In the dense urban core, every square foot of terrain is of extreme value and competed for. No city exemplifies this more than New York which, when ultimately platted by the 1811 Commissioner’s Plan, divided the city into private parcels that could produce tax ratables. Few if any “public spaces” were included although private citizens eventually lobbied for a few and got the undesirable parcels declared “squares”: Union, Madison, Greely, Times. Hence, at that time, the public space, the public realm, was the same as and concomitant with the space between buildings on Manhattan’s public streets.

Times Square in New York City.

TIMES SQUARE, NEW YORK, 2022. PHOTO © DANI POWELL

In pre-automobile images you can see people wandering across those streets, using them as entitled citizens. Not until the automobile proliferated and superseded horse-drawn vehicles did the idea of “jaywalking” come into being. Jaywalking disrupted the ever-increasing flow and congestion of traffic and the consumption of fossil fuel. Camillo Sitte in his writings cautioned about the primacy of the automobile and its deleterious effect on the urban realm. Boy, was he right!

Fast forward to 2021. The news is dominated by extraordinary new technologies, continuing concerns about runaway population growth, issues related to public health—both physical and psychological—that were spawned by a global pandemic, and the causes and effects of climate change, along with politics, economics, and war. And all these concerns are eventually manifested physically in our land planning, urban landscape, and architectural design. Car-dependent suburbs continue to sprawl even as we laud and work to emulate the low-rise high-density model of Barcelona and other 19th-century cities.

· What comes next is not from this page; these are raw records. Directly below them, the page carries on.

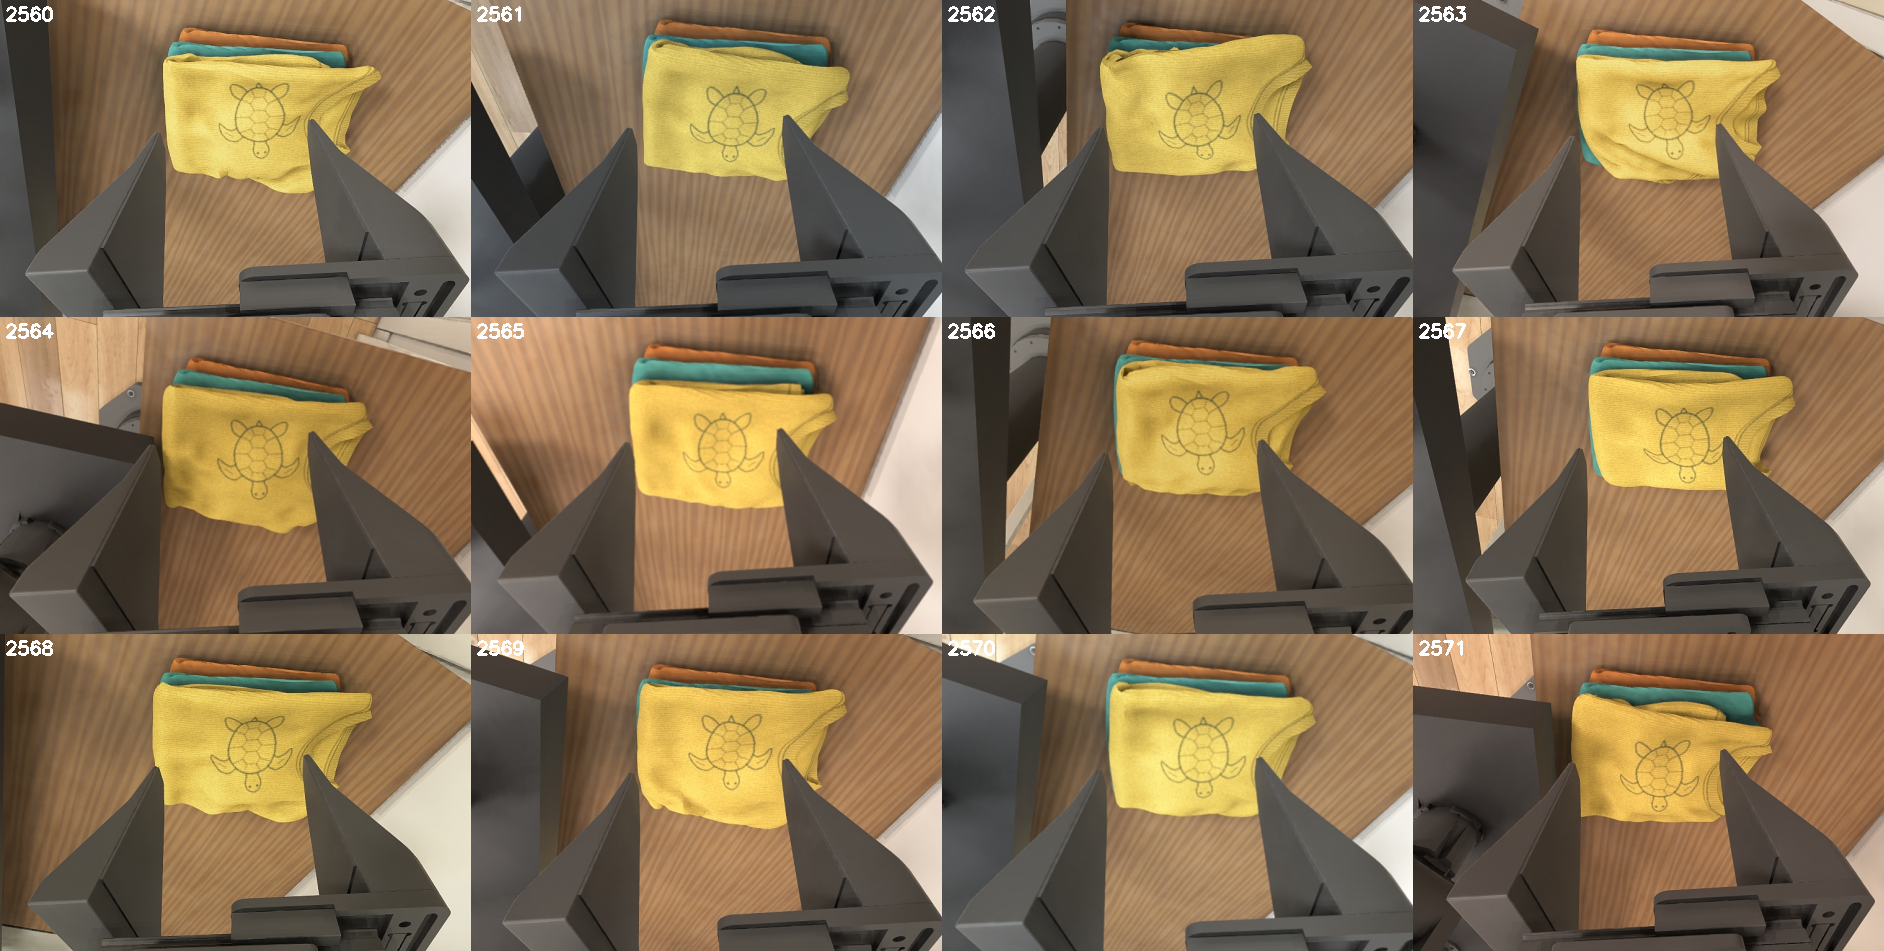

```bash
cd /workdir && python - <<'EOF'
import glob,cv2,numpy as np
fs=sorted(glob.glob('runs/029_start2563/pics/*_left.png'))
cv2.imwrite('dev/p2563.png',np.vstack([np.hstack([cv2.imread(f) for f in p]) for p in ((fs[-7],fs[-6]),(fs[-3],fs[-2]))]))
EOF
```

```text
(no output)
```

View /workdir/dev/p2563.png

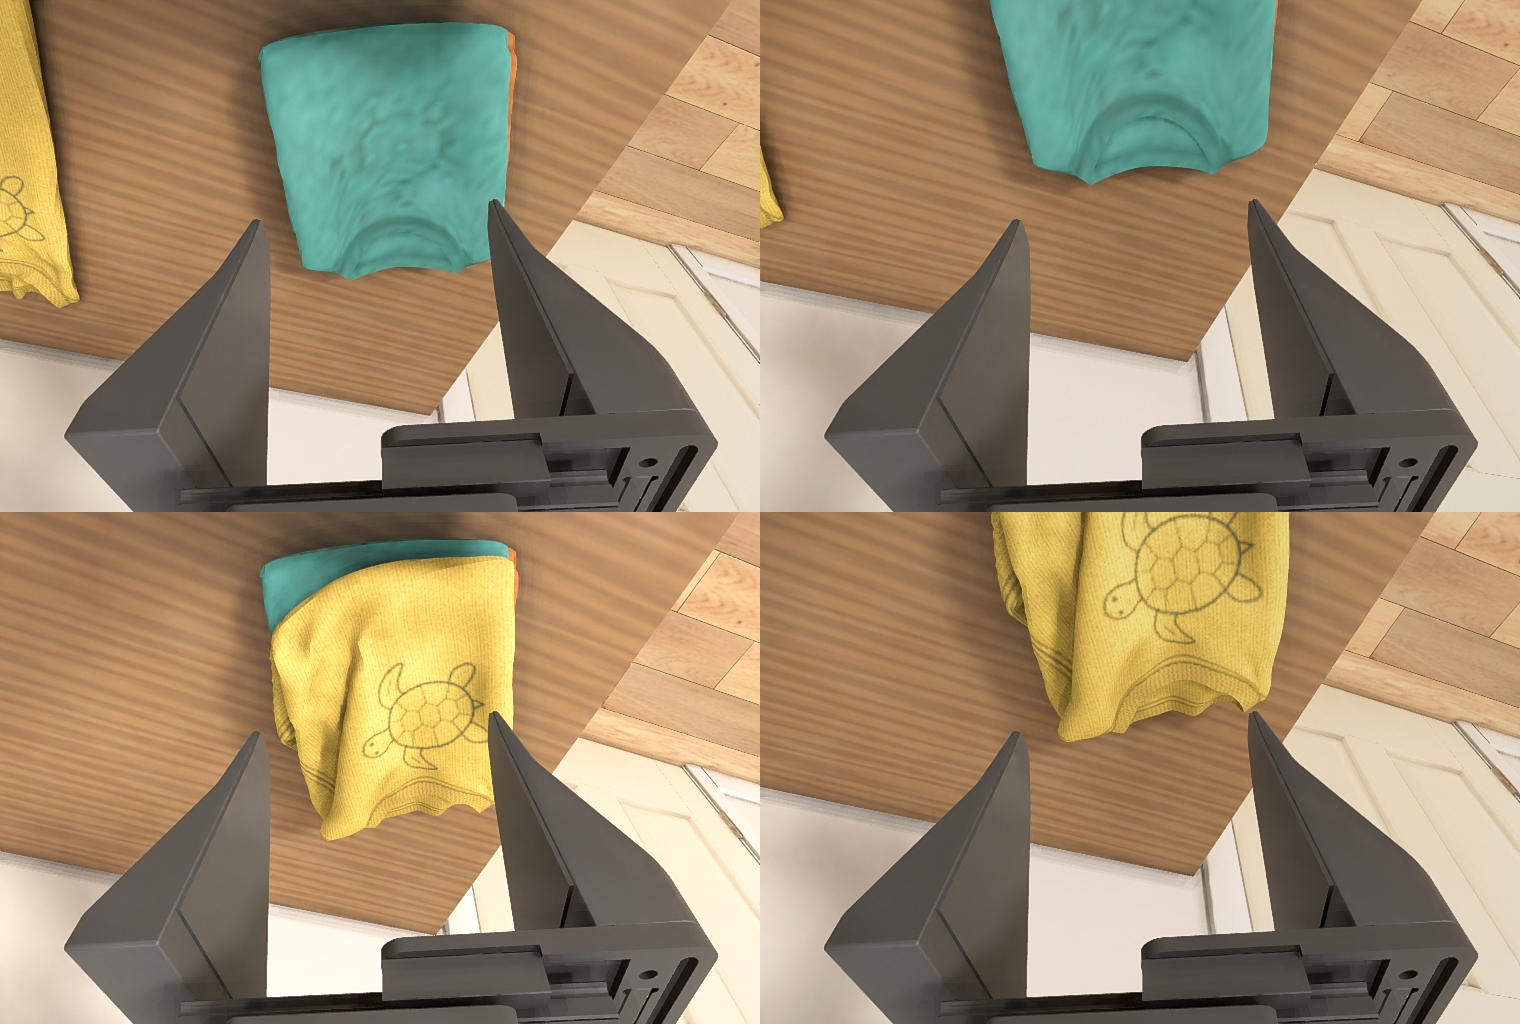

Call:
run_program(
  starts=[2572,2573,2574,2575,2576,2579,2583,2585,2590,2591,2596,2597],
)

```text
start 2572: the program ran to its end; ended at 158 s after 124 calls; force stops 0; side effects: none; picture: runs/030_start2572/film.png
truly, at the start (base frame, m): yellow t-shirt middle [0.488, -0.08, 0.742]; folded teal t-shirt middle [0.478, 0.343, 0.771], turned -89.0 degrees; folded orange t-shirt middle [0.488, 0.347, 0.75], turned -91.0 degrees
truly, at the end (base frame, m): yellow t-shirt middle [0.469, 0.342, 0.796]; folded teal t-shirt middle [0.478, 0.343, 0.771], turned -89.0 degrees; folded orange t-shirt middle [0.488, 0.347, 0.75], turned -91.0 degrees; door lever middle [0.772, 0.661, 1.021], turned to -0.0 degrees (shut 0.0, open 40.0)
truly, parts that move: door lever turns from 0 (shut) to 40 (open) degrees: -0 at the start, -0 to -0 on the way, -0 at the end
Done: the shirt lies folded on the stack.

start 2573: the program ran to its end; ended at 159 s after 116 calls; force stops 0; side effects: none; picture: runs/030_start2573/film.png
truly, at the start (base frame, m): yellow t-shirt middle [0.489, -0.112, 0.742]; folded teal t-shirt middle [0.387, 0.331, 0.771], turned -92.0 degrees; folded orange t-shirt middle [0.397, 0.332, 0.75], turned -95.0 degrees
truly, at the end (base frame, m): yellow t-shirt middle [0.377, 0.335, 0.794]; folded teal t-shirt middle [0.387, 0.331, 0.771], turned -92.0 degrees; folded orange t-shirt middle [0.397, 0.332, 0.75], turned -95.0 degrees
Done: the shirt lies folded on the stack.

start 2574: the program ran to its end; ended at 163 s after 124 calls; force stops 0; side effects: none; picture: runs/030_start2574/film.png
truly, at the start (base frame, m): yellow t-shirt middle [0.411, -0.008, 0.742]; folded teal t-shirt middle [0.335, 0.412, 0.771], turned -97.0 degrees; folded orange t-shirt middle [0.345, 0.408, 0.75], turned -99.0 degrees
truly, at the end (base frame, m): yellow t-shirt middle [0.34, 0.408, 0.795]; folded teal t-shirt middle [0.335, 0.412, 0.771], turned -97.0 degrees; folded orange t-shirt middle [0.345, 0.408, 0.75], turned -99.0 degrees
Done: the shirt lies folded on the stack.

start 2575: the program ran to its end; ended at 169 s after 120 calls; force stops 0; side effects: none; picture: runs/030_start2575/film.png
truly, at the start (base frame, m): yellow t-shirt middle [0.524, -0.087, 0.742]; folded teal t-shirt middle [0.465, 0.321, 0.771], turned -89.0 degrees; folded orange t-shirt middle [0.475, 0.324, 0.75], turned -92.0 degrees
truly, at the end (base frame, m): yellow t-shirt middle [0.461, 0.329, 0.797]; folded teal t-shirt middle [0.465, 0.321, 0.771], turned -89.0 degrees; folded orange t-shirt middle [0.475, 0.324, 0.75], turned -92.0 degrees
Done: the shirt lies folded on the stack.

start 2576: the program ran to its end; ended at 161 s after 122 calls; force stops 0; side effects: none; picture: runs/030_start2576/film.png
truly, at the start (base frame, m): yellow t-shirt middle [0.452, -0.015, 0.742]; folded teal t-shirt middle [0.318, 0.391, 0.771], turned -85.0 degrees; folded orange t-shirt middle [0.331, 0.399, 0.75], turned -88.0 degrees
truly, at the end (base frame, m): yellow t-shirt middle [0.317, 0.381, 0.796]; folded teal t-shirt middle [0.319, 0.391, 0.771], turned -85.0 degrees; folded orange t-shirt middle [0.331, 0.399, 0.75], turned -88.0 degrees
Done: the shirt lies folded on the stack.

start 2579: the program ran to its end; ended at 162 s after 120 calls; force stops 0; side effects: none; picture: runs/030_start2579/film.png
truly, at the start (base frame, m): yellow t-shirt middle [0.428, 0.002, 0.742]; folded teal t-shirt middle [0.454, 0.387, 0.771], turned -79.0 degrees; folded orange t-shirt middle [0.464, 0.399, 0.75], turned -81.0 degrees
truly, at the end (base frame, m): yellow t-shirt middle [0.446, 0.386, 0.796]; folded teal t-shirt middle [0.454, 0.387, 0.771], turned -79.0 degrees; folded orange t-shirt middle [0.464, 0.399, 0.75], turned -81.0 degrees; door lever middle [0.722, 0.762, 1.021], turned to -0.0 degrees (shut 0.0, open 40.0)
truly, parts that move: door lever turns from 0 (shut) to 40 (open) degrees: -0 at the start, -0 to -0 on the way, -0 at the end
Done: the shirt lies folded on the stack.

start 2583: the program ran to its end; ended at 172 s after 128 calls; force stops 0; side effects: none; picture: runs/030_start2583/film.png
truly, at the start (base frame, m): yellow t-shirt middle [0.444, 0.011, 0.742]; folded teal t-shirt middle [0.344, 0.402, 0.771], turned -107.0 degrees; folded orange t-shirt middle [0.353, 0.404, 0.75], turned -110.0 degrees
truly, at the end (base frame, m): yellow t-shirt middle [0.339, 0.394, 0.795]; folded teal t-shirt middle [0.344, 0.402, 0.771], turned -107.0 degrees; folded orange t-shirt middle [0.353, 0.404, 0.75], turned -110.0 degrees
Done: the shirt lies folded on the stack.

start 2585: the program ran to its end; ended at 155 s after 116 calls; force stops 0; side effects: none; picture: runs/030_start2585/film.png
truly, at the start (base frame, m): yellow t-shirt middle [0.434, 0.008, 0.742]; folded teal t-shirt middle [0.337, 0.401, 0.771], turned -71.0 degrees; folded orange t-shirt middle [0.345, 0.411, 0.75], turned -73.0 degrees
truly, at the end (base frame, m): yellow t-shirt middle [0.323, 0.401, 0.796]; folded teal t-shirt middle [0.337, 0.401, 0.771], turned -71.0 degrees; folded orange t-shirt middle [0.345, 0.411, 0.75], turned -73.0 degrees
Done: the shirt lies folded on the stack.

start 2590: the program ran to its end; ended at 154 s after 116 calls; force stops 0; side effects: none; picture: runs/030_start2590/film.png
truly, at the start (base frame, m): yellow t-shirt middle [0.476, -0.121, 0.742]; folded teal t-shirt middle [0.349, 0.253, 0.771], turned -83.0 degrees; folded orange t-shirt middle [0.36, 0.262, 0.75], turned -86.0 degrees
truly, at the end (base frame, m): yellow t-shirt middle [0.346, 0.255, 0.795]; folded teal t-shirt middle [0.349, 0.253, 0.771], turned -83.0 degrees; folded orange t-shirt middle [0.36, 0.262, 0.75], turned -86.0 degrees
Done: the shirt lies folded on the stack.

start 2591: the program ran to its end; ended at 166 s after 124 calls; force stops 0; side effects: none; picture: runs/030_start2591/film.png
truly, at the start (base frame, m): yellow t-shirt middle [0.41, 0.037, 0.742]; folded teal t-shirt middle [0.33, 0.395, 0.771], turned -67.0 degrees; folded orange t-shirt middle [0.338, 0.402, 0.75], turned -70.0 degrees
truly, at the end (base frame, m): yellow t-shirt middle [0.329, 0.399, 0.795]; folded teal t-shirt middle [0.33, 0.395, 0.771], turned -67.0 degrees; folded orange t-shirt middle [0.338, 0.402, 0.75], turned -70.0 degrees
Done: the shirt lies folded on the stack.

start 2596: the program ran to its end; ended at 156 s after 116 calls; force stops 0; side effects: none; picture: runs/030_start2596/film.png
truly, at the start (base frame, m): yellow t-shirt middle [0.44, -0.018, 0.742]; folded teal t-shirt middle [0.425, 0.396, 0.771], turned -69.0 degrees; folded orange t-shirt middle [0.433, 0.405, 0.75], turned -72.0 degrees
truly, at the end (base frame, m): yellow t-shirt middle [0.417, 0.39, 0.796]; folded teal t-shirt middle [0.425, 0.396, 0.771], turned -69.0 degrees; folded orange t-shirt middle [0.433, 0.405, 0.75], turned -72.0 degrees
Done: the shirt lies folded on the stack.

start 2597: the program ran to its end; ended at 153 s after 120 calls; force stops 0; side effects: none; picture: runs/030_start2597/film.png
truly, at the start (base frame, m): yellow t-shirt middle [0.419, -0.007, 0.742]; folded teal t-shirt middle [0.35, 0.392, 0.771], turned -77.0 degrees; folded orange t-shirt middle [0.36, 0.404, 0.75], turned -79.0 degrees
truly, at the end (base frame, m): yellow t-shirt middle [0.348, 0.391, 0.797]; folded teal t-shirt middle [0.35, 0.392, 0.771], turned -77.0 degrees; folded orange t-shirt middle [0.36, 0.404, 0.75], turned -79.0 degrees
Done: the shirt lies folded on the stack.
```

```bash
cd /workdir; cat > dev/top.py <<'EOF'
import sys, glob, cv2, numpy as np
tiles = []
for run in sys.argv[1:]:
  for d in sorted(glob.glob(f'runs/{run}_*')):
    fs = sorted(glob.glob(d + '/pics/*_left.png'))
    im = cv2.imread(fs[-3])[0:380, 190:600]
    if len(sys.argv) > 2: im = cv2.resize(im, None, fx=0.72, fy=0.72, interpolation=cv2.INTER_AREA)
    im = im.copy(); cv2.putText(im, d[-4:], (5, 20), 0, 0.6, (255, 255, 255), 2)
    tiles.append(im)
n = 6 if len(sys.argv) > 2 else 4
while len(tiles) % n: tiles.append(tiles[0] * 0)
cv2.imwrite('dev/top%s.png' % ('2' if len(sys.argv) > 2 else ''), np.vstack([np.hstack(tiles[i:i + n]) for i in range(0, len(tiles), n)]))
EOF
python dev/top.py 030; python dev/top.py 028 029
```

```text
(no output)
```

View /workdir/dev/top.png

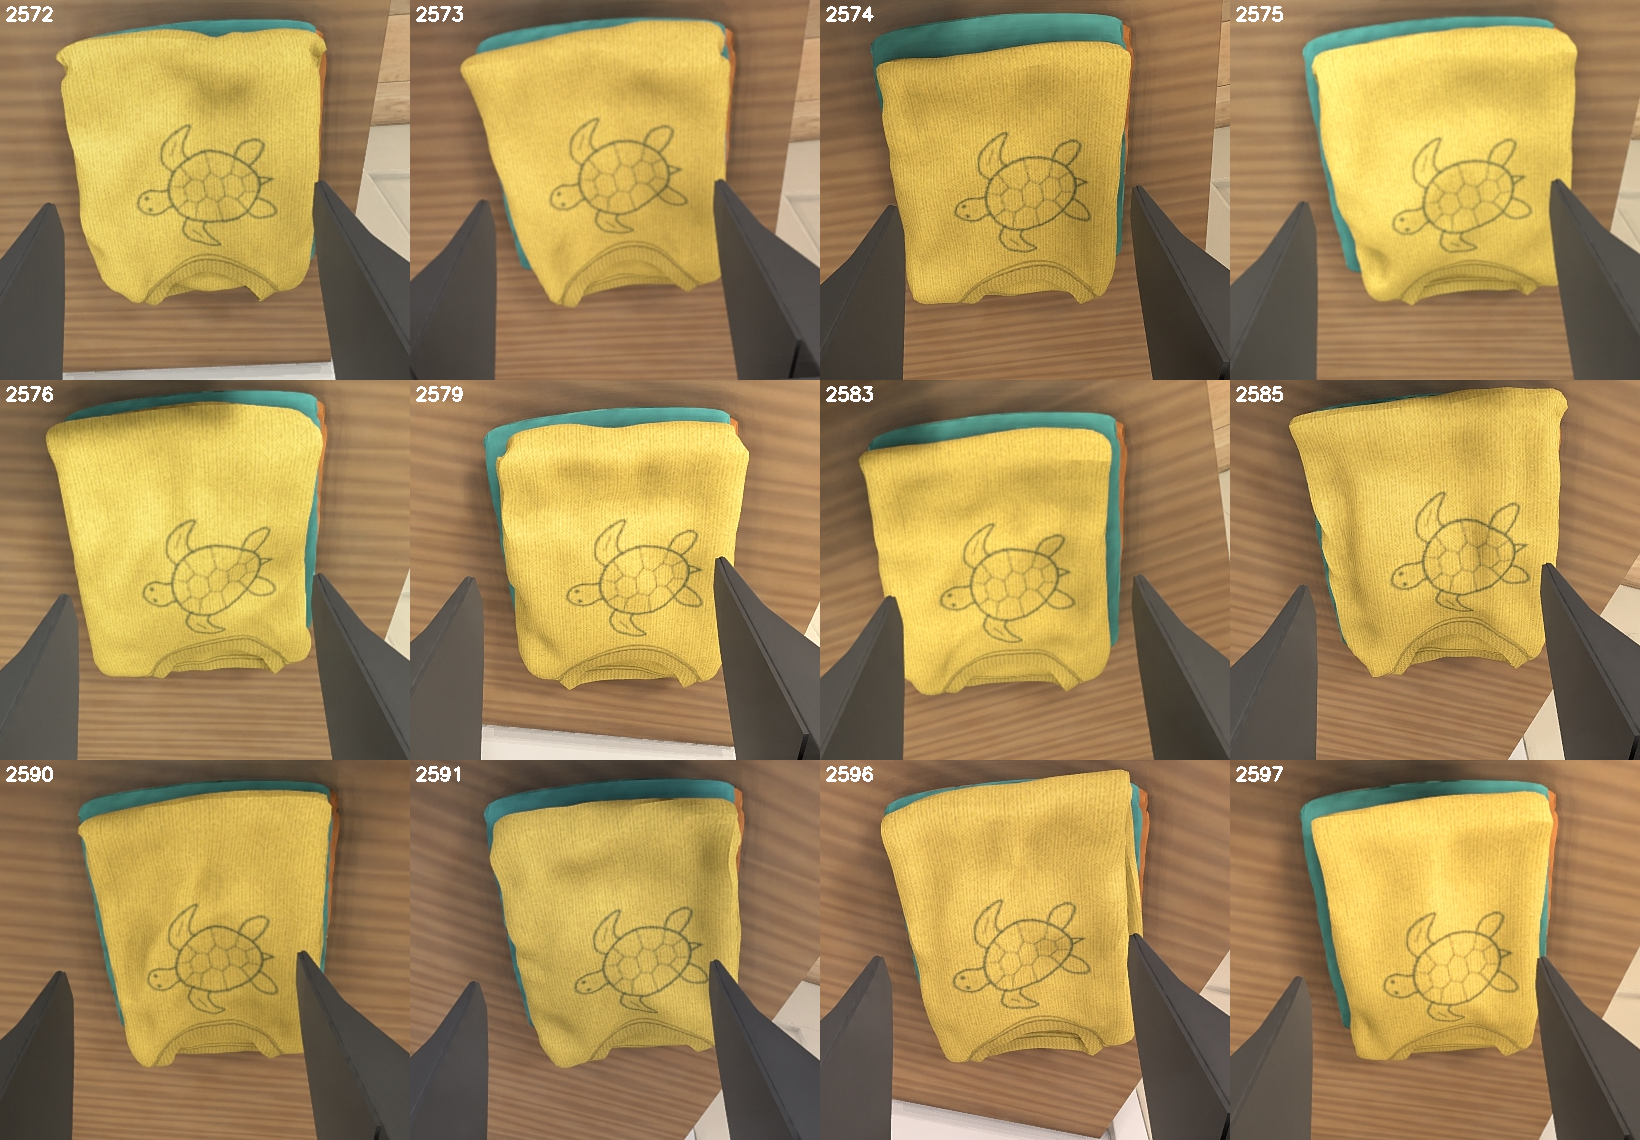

And here lies the heart of the intersection of mobility and the public realm. The automobile, the internal combustion engine version, is under attack, finally.  But the electric version will most likely still compete for the public realm and continue to support urban sprawl. However, more and more cities, towns, and urban centers no longer want to cede their valuable public realm to 3,000 pounds of a stationary metal object occupying their spaces for leisure and health.

Vanderbilt Avenue in New York City.

VANDERBILT AVENUE, BROOKLYN, NEW YORK, 2022. PHOTO © DANI POWELL

Just Google “carfree cities” and you will find multiple compendiums of cities that have successfully prohibited vehicles from their cores. Fears of commercial failure without vehicular access have been countered by studies showing increased foot traffic and increased sales! Hence things are changing. Streets, our ubiquitous public realm, are being claimed and reclaimed around the world as the rightful and healthy realm of the pedestrian and the activities of a more sustainable urbanization.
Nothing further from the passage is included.